Gold: Because they want the gold star. They may not have any idea of what they’re eating or why they’re eating it, but the fact that they’re there — they’re putting something of their impressions online — can give somebody who’s looking for directions maybe a clue that there’s something there.

Vigeland: I know you already have a Pulitzer Prize, but I certainly hope you have a few gold stars on Yelp.

Gold: Oh. If I did, I wouldn’t tell you.

We ate our way through an extraordinary table full of food. The final bill was a little over a hundred bucks, so about $20 per person. More than we paid for banh mi at the drive-thru, but we also had a ton of food left over — which prompted this bit of advice from our critic:

Gold: When you’re taking home leftovers from restaurants, that’s something you always have to ask yourself: Am I going to be pleased to see this in tomorrow morning when I’m taking out my eggs for breakfast? If the answer is no, leave it.

Unfortunately we did leave it. In the car. On a 98-degree day while we drove around the city. We did not have it for breakfast the next day.

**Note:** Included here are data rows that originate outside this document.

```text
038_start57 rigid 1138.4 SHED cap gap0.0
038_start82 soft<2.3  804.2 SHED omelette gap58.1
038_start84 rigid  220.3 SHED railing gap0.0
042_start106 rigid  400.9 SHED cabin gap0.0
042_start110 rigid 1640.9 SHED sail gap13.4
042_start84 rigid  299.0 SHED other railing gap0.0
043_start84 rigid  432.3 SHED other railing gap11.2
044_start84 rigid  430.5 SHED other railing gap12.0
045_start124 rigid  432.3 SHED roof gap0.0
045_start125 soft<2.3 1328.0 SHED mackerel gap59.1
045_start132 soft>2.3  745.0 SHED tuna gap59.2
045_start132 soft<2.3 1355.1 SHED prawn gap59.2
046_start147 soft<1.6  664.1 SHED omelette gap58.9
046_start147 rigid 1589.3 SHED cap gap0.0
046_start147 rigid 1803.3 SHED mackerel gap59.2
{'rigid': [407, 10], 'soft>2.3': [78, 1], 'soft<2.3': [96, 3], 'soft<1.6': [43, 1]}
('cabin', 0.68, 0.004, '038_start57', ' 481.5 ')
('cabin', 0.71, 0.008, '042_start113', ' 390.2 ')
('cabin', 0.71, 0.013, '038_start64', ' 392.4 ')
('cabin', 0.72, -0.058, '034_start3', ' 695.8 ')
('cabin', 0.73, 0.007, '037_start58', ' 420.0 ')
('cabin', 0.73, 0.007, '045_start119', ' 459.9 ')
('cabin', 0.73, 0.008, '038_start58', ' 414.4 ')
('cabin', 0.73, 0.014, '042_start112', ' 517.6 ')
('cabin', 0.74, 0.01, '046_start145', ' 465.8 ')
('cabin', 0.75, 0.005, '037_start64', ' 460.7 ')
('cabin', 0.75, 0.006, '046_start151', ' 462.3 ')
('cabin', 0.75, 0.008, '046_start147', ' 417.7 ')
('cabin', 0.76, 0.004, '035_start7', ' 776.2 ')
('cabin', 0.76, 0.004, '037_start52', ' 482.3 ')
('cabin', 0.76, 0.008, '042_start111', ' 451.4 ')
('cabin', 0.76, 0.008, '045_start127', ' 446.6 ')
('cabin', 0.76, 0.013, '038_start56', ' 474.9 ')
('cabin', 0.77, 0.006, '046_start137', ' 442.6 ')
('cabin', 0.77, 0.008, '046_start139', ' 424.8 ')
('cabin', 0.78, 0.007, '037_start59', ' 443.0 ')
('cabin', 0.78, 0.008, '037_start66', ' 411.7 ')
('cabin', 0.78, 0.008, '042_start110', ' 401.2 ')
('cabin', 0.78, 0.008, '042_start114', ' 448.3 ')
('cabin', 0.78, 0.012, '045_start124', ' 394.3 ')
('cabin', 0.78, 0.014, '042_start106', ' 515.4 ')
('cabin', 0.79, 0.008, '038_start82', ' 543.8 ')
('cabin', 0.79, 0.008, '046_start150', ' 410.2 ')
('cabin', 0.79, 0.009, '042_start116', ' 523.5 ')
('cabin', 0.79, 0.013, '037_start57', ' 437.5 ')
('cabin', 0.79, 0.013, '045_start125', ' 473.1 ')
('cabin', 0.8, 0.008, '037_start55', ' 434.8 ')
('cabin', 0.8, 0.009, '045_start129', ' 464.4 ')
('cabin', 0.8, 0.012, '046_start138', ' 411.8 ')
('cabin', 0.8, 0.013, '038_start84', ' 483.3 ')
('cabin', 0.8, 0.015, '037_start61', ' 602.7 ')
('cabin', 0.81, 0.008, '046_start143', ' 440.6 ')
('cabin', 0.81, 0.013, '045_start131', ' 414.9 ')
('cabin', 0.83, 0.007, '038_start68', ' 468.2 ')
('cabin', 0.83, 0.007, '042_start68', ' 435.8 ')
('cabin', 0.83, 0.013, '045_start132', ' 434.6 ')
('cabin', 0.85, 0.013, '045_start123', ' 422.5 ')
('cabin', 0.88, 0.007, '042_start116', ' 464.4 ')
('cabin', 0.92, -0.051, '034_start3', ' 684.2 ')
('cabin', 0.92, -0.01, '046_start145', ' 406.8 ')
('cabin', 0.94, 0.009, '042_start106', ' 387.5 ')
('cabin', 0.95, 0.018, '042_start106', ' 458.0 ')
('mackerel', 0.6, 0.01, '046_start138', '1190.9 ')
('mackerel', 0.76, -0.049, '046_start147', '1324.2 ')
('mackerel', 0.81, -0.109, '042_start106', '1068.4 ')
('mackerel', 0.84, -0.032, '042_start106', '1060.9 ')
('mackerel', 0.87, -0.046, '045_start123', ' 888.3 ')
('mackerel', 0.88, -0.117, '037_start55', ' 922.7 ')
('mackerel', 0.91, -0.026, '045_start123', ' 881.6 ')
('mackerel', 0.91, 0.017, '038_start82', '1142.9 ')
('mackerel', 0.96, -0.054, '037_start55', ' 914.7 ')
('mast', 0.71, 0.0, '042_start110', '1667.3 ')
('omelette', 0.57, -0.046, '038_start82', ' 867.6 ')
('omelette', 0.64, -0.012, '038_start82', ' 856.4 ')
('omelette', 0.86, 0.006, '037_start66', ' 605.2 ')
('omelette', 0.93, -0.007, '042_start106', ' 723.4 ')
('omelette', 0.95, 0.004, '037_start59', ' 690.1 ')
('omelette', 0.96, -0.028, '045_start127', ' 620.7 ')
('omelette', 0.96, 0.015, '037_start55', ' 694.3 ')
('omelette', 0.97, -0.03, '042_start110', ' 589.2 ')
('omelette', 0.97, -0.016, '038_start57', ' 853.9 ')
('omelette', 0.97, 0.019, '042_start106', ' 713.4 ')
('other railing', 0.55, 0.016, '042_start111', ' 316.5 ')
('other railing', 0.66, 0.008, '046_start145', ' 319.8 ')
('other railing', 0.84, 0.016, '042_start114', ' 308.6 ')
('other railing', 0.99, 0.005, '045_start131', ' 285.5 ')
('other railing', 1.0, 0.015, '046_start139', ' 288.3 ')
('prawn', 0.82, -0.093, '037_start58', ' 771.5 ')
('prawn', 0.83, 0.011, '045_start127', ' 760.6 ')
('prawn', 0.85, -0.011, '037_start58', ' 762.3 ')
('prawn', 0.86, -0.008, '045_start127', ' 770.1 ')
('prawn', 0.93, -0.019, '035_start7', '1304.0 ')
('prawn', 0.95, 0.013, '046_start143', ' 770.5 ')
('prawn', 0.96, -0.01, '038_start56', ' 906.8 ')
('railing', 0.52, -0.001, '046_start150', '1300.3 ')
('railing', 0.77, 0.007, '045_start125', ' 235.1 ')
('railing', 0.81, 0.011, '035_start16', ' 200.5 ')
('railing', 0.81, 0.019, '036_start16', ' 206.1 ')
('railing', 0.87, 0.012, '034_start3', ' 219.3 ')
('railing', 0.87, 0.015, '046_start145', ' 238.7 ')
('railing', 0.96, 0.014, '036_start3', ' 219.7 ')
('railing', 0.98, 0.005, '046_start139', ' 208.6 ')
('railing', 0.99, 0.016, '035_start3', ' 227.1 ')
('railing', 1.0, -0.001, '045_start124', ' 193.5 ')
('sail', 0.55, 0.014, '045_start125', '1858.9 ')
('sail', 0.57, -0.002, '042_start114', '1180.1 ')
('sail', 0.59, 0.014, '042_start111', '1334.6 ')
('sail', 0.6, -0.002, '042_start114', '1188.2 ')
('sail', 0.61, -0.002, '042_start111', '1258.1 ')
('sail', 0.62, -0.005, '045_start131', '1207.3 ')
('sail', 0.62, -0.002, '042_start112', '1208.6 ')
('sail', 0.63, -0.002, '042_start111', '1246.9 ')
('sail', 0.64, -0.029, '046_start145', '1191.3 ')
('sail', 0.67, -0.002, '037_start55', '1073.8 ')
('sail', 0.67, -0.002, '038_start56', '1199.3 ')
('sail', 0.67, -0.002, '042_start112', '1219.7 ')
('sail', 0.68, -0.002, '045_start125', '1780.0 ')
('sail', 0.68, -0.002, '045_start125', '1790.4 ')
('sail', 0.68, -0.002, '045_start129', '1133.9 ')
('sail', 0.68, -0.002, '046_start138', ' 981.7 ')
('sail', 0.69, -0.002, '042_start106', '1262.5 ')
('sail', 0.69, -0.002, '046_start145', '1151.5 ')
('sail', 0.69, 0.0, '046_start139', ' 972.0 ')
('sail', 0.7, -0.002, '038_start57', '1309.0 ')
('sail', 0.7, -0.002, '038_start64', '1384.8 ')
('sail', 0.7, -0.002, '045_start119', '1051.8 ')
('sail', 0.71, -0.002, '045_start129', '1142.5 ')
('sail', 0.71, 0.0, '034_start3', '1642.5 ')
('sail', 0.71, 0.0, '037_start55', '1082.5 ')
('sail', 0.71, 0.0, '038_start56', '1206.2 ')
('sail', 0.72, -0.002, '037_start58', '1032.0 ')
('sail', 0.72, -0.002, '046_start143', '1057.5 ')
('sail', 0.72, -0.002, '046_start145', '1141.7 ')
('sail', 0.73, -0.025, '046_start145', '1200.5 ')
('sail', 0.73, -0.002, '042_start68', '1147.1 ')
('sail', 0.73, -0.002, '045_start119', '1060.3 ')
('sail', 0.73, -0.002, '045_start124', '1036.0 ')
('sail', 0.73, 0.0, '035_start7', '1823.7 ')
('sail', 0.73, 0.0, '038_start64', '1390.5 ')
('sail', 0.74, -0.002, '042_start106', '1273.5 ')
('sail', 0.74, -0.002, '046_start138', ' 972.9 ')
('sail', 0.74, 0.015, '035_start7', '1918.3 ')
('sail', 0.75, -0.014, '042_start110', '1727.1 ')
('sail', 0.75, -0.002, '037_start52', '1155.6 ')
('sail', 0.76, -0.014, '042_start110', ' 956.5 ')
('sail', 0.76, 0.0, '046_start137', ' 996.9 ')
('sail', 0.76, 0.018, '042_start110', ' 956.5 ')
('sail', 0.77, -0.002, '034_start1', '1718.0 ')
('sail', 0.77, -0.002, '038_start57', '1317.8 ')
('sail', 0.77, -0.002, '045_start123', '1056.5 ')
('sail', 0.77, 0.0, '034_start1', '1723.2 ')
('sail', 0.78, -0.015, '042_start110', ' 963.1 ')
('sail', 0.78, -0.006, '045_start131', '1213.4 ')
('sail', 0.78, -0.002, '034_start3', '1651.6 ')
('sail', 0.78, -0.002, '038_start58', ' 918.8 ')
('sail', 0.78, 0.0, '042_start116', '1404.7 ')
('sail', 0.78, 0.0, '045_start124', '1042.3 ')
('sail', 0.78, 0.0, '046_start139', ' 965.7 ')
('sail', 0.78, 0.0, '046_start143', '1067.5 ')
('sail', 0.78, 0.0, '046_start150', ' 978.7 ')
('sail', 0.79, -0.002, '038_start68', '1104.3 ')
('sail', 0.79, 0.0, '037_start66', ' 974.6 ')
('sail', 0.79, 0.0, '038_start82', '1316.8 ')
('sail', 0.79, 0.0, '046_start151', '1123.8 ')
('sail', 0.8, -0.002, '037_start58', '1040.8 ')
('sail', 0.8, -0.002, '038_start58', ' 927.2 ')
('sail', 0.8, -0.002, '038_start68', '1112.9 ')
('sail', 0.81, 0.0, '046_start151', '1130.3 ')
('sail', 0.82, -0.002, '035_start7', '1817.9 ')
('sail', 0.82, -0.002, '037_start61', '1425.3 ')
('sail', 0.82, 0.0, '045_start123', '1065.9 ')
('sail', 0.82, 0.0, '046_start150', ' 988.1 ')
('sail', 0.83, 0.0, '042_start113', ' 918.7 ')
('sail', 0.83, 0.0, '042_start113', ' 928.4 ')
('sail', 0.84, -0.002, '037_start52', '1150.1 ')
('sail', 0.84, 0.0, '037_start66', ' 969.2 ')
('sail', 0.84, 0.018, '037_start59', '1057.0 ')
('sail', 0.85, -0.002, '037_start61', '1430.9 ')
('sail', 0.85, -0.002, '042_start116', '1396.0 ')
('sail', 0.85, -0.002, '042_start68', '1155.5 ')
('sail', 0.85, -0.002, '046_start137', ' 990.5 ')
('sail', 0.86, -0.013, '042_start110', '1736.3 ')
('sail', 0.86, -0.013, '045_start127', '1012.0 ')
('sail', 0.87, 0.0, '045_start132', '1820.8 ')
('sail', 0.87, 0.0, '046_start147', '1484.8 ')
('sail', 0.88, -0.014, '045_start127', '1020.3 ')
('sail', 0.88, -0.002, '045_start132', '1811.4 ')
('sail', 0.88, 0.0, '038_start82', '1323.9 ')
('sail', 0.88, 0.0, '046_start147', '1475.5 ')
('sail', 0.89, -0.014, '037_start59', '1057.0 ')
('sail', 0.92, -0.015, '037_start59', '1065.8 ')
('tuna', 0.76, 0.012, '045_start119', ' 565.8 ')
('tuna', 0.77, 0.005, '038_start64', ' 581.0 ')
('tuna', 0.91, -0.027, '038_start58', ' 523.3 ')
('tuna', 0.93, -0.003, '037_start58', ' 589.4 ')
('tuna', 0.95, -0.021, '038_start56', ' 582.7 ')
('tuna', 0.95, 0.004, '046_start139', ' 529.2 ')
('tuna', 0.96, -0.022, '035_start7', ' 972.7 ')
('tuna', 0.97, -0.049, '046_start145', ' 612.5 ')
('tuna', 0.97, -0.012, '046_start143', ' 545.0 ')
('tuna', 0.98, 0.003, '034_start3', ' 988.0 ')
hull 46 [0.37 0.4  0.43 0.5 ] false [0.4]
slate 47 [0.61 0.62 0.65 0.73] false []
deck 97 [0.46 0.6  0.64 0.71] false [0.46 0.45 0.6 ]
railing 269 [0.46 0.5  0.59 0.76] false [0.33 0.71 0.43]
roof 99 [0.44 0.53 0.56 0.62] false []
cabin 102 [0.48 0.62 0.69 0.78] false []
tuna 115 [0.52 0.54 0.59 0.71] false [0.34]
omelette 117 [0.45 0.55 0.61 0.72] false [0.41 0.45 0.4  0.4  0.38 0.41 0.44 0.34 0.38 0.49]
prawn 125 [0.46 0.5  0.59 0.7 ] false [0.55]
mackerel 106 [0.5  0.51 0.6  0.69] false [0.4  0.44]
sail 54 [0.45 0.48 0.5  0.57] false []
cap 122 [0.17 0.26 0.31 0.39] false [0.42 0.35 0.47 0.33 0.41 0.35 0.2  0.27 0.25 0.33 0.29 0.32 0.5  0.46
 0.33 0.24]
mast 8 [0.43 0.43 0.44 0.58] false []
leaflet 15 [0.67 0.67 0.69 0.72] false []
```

And now to our final installment of holy-cow-amazing-delicious-cheap-eats with Jonathan Gold, restaurant critic for the Los Angeles Times. We spent a couple of hours with him a few weeks back driving around the eastern portion of L.A. County for the most delicious and affordable roving lunch I’ve ever had. We visited a drive-thru that serves Vietnamese banh mi sandwiches and then a soup dumpling house. And after that, where else? A truck.

Vigeland: OK, now we have moved on. Tell us what neighborhood we’re in.

Gold: We are in Boyle Heights, which is a section of East Los Angeles, or the east side of Los Angeles.

Vigeland: OK. We are about to eat at part of a phenomenon that really hit it big two, three years ago. This is basically a culture in Los Angeles.

Gold: You have the idea of trucks or lunch trucks. There’s the new wave of lunch trucks, of course. The places like Kogi or the Lobsta Truck, where you go and have fairly elaborate “gourmet lunches,” places that accept credit cards (some of them), places that…

Vigeland: But these taco trucks have been here way longer than that?

Gold: Yeah. These are the luncheros, a phenomenon that started in Los Angeles in the ’60s, spread across Mexico and has been well-established in Los Angeles, obviously, for a very long time. This truck here, Mariscos Jalisco, is notable for a few reasons. One, at the L.A. Street Food Fest, it tends to win almost every one it enters. This truck has been here, almost parked in the same spot, for 20 years. The guy who owns it lives in the housing project across the street. He has a couple of different meat tacos, but the thing that almost everybody gets is his specialty — which is deep-fried tacos filled with shrimp.

Vigeland: If we must.

Gold: I know I’m imposing on you a little bit.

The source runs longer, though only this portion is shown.